The ARC CFBD aims to advance the techniques and workflows of fragment-based drug design to establish new avenues for drug discovery. Our team have used our novel workflow called REFiL (Rapid Elaboration of Fragments into Leads) to demonstrate accelerated development of leads for drug discovery. This new method has the potential to produce a drastic reduction in cost for R&D, as well as expedite identification of potential drug leads.
Fragment-Based Drug Discovery (FBDD) is an established field of study where small drug building blocks of less than 20 non-hydrogen atoms (i.e. fragments) form the basis for lead-like compounds. Fragment-based leads are superior candidates for progressing through to drug development because they offer opportunities to incorporate better physical properties and, therefore, tackles the issue of late stage attrition that can occur in traditional drug discovery pipelines.
Despite these advantages, FBDD is not without its drawbacks. Elaboration of fragments into potent leads typically relies on structural data, usually in the form of X-ray crystallography, which is a costly bottleneck and limits the type of protein targets to those that readily crystallise. Generation of various elaborated compounds to test for potency is also inherently expensive and time-consuming – rendered more laborious by the need for compound purification. Unfortunately, it is often the case that these elaborated compounds achieve meagre affinity gains that fail to justify the cost of consumables for synthesis or purification.
Our REFiL workflow aimed to address these hurdles.
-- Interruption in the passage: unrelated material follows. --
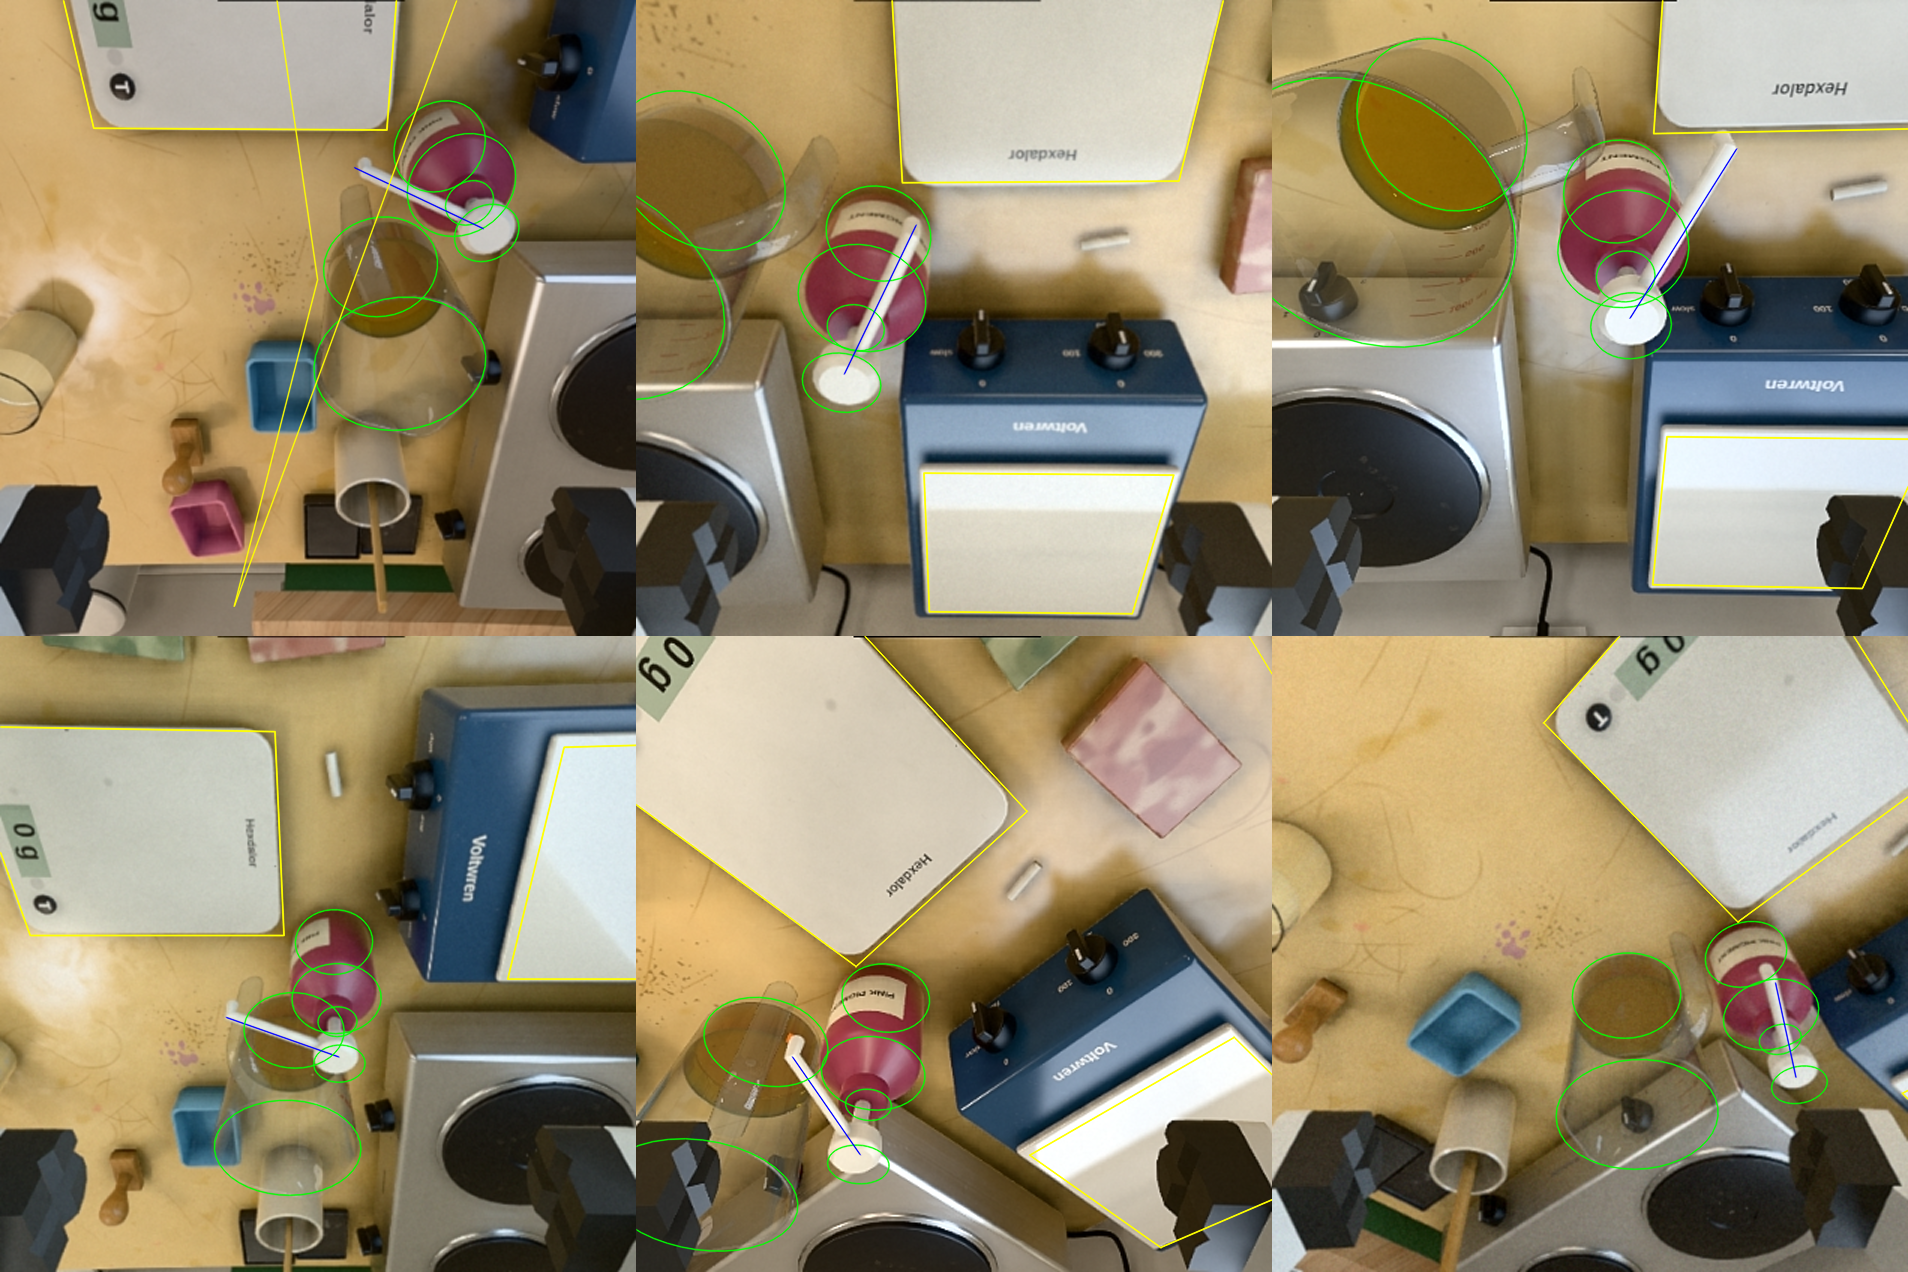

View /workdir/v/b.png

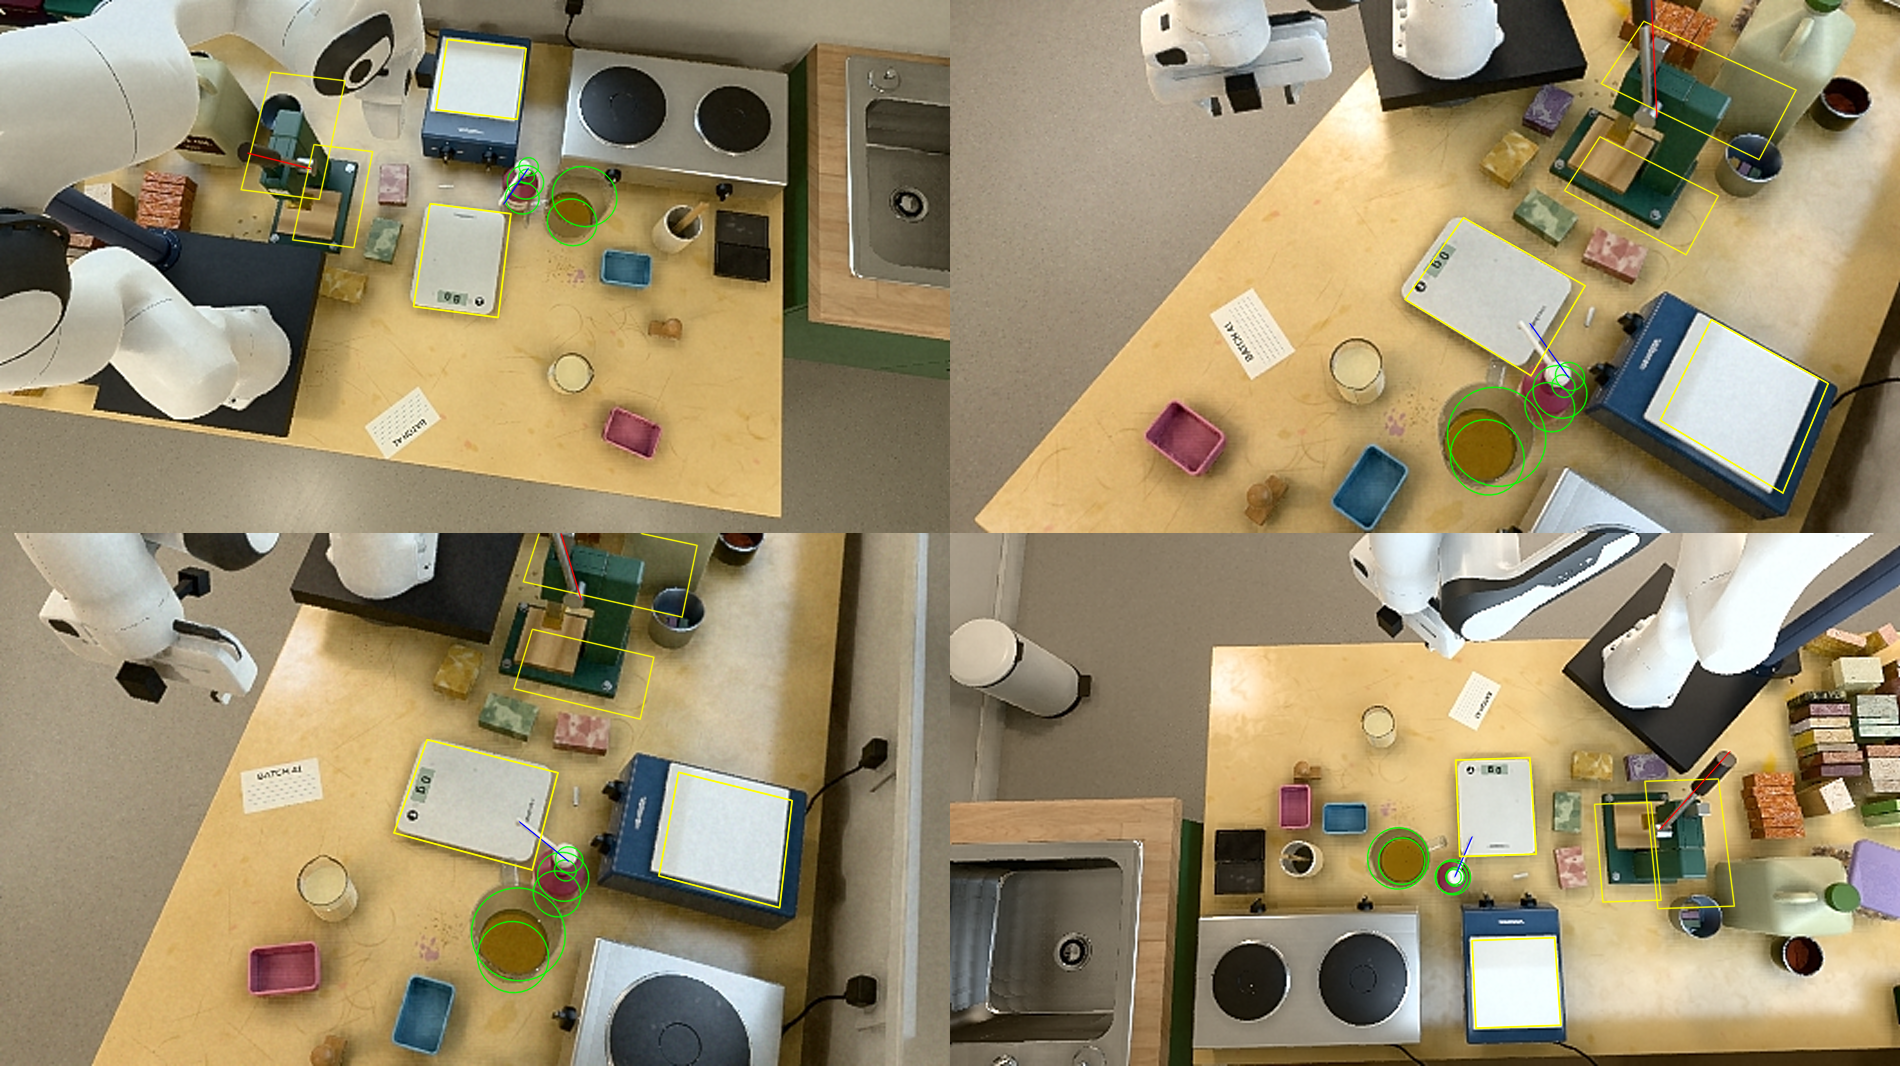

First, our program of analogue design leverages chemical diversity in lieu of structural data to guide compound generation. Second, this chemistry is performed in parallel, on microscale and in a plate-based format using curated reagent libraries, making this highly cost- and time-efficient. These elaborated libraries can then be assessed unpurified using Off-Rate Screening by SPR. This ability to generate huge amounts of chemical matter which could be assessed unpurified drastically expedited this traditionally laborious process. The workflow boasts an impressive 100-fold affinity improvement in the space of under a year to achieve lead-like compounds.
Published on ChemRxiv, the team applied the REFiL workflow to develop lead-like compounds for the extra terminal domain of bromodomain-3 (BRD3-ET), a target for cancer therapeutics. Bromodomain containing proteins are key regulators of transcription in the cell cycle, and the oncological potential of these proteins is well established.
The application of REFiL to BRD-3ET led to three promising analogues for further development into lead-like compounds. On a target specific level, this represents a huge step in the fields of oncology and epigenetics as the role of the extra terminal domain is poorly elucidated. Designing lead-like compounds for BRD-3ET will help illuminate the holistic function of this protein in transcriptional activity.
The impact of this workflow has widespread application potential throughout the pharmaceutical industry. It could see a reduction in R&D costs from failed early stage candidates. More topically, the cheap and expedited nature of lead generation by REFiL is sorely needed in tackling COVID-19 and other poorly understood diseases. We stand to greatly fine-tune our understanding of disease with the generalised application of this workflow.
Rapid elaboration of fragments into leads applied to Bromodomain-3 extra terminal domain
Adams, L. A.; Wilkinson-White, L. E.; Gunzburg, M. J.; Headey, S. J.; Scanlon, M. J.; Capuano, B.; Mackay, J. P.; Doak, B. C.